The method of regions and next-to-soft corrections in Drell-Yan production
Domenico Bonocore, Eric Laenen, Lorenzo Magnea, Leonardo Vernazza, Chris D. White
TL;DR
The paper studies next-to-leading-power (NLP) threshold logarithms in Drell–Yan production at NNLO by examining real-virtual interference diagrams with one real and one virtual gluon. It employs the method of regions to classify contributions from hard, soft, collinear, and anticollinear momentum configurations and shows that the NLP terms, including $z$-independent pieces, are fully reproduced by this region-based expansion, clarifying the origin of soft-collinear interference that disrupts simple soft-gluon factorization at next-to-eikonal order. These results validate the threshold expansion as a systematic tool for NLP cross sections and provide crucial insights for developing NLP threshold resummation, including the correct ordering of the $\epsilon$- and soft expansions.
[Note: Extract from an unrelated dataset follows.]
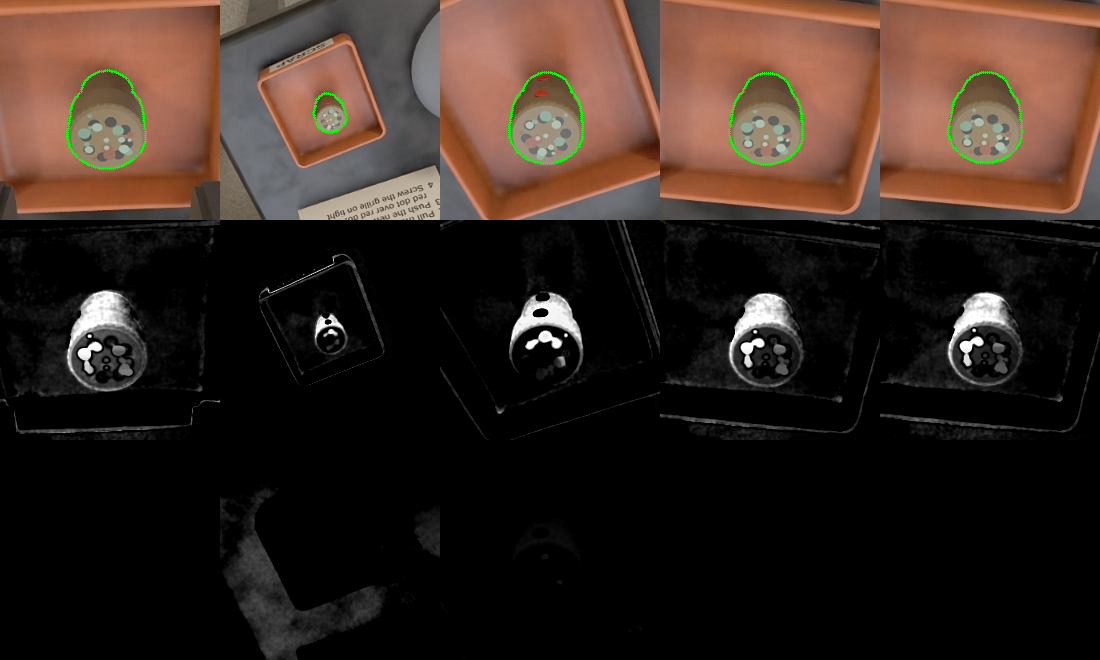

The work also informs the discussion on loop corrections to next-to-soft theorems and points to the need for new operator elements to capture non-factorizing soft radiation at NLP.
Abstract
We perform a case study of the behavior of gluon radiation beyond the soft approximation, using as an example the Drell-Yan production cross section at NNLO. We draw a careful distinction between the eikonal expansion, which is in powers of the soft gluon energies, and the expansion in powers of the threshold variable $1 - z$, which involves important hard-collinear effects. Focusing on the contribution to the NNLO Drell-Yan K-factor arising from real-virtual interference, we use the method of regions to classify all relevant contributions up to next-to-leading power in the threshold expansion. With this method, we reproduce the exact two-loop result to the required accuracy, including $z$-independent non-logarithmic contributions, and we precisely identify the origin of the soft-collinear interference which breaks simple soft-gluon factorization at next-to-eikonal level. Our results pave the way for the development of a general factorisation formula for next-to-leading-power threshold logarithms, and clarify the nature of loop corrections to a set of recently proposed next-to-soft theorems.